Learn how to paint a beautiful mini farmhouse wooden bucket with my easy tutorial for a sweet dose of vintage style! Great for rustic weddings too!
Have you seen these unfinished wooden buckets at the craft stores? These buckets are the perfect inexpensive project to turn into beautiful farmhouse decor!
See the colored rulers above?
I “painted” them with FolkArt Pickling Wash, in every color that the pickling wash comes in, so that at a moment’s notice I can see how the colors will look on a new unfinished wood project.
It makes choosing colors super simple!
Because I wanted this to be a mini farmhouse wooden bucket, I decided to use two colors of the pickling wash: Driftwood (as the base layer) and then Papillon (blue) on top.
As a result of layering the colors in this way, the bucket has an antique-looking finish.
This is a super-fast craft, therefore I can see making many of these for display on a ledge, or even to use as rustic farmhouse wedding favors!
Let’s get started!
How to Paint a Beautiful Mini Farmhouse Wooden Bucket
FTC Disclaimer: I’ve received products to try out in my role as a Plaid Crafts Ambassador. This mini farmhouse wooden bucket, however, is 100% my own project! Some of the links in this post are affiliate links. I explain more here.

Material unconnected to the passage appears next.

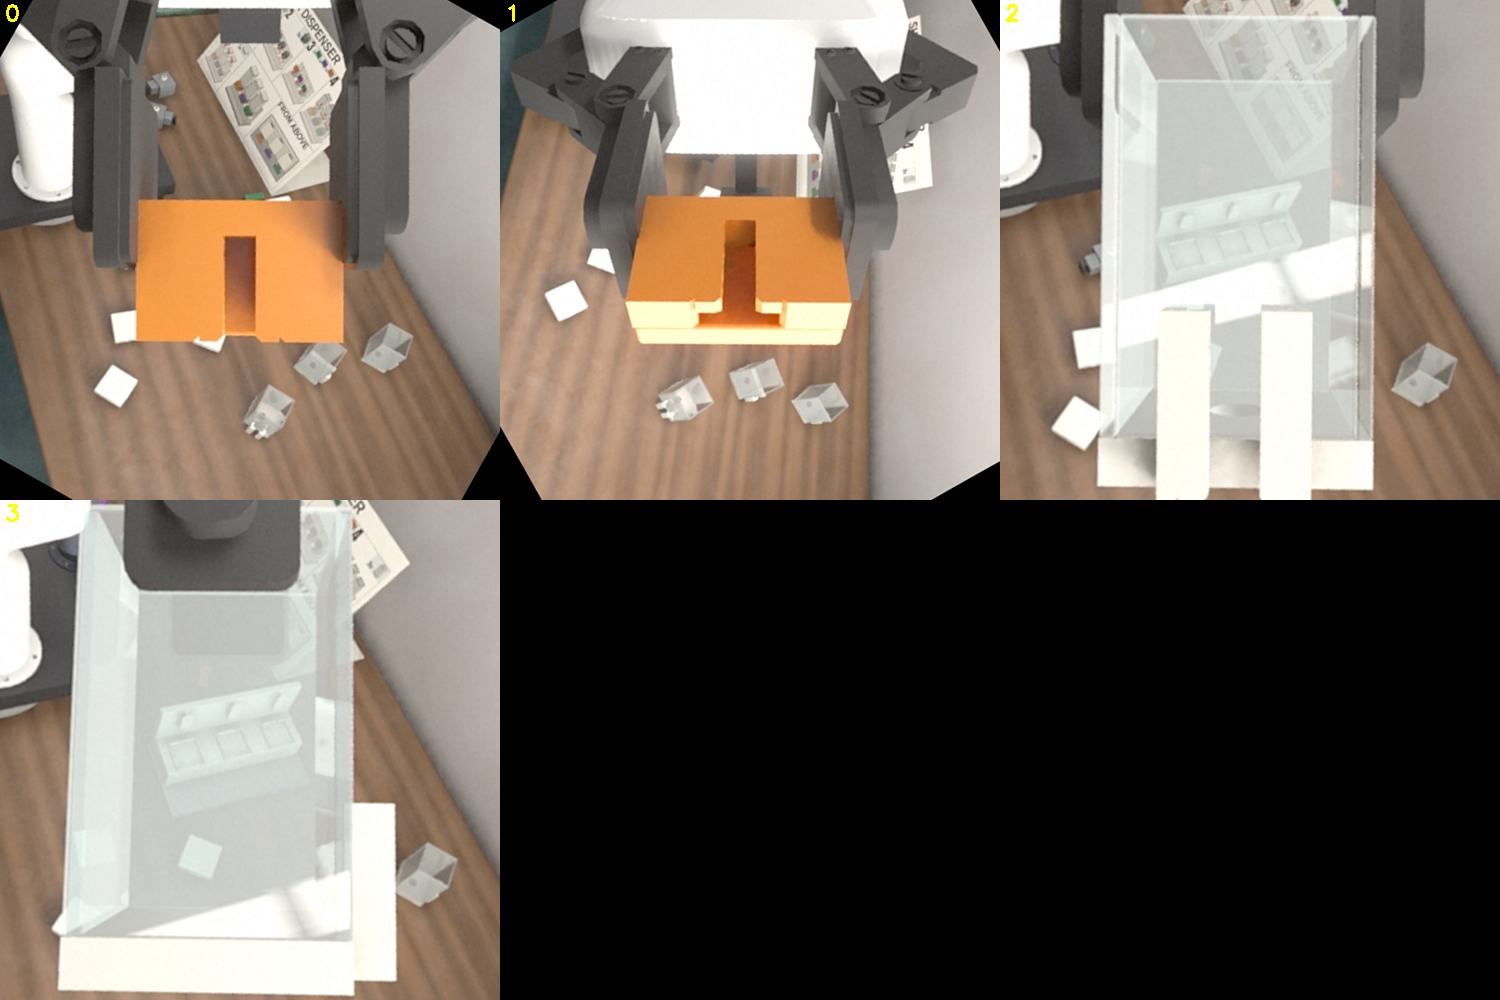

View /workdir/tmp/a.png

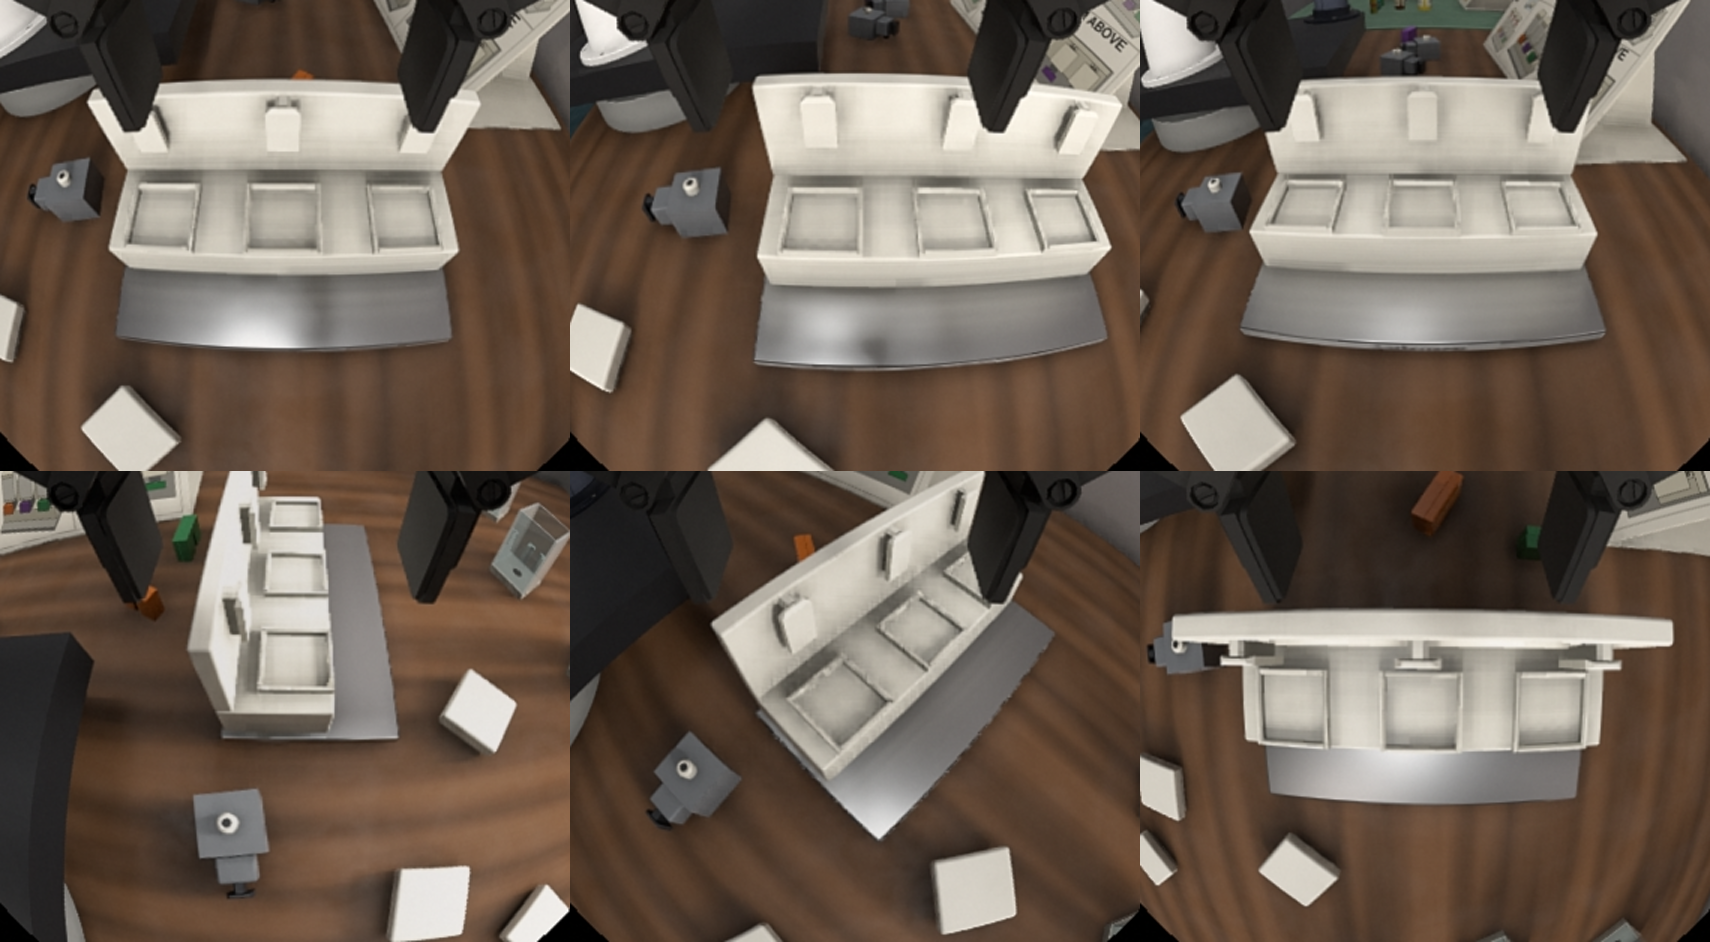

- Miniature unfinished wooden bucket — craft store
- FolkArt Pickling Wash in Driftwood and Papillon — Plaid Crafts
- FolkArt Brushed Metal Paint in Brushed Dark Gray — Plaid Crafts
- FolkArt Multi-Surface Paint in Licorice (black) and Cinnamon (brown) — Plaid Crafts
- White rag or lint-free cloth
- Small paint brushes
- Small stencil brush
- Velvet ribbon scrap
- Pinking shears
- Small craft pliers
Step One: First, remove the wire handle from the bucket using small round-nose pliers.
Step Two: Next, apply one coat of Driftwood pickling wash to the inside and outside of the wooden bucket, as well as to the wooden handle.
Super easy to do:
- paint a small section at a time using a small paintbrush
- immediately wipe it back with a lint-free cloth
This simple process results in a beautifully aged-looking, weathered finish. Let dry.
(Pickling wash gets absorbed into unfinished wood quickly, which means you can proceed to the next step without a long period of waiting.)
Step Three: Apply one coat of Papillon pickling wash over the Driftwood color, to the inside and outside of the wooden bucket, as well as to the handle, wiping back with a cloth as in the previous step.
Step Four: Using a small paintbrush, apply one coat of the Brushed Dark Gray metal paint onto the “rims” on the outside of the bucket, as shown.
Step Five: To create a rust effect, apply just a bit of brown and black craft paint, dabbing the colors on with a small stencil brush.
Start with just a little bit of each color, then build up the color depending on how rusty you want it to look. (There’s no right or wrong way to do this!)
Step Six: Finally, reattach the bucket handle using the same pliers as in Step One.
In addition, I added a velvet ribbon scrap to the handle, and cut the ends with pinking shears.
Here’s my beautiful mini farmhouse wooden bucket!
You will find quite a few pickling wash projects here on Pet Scribbles, as I love using this medium on unfinished wood.
For example, I used two different pickling wash colors on this Thanksgiving wood slice sign I made last Fall:
Click on any of the “Related Posts” below in order to see more projects and tutorials with pickling wash.
In conclusion, if you haven’t tried pickling wash yet — do it! You will love how easy it is!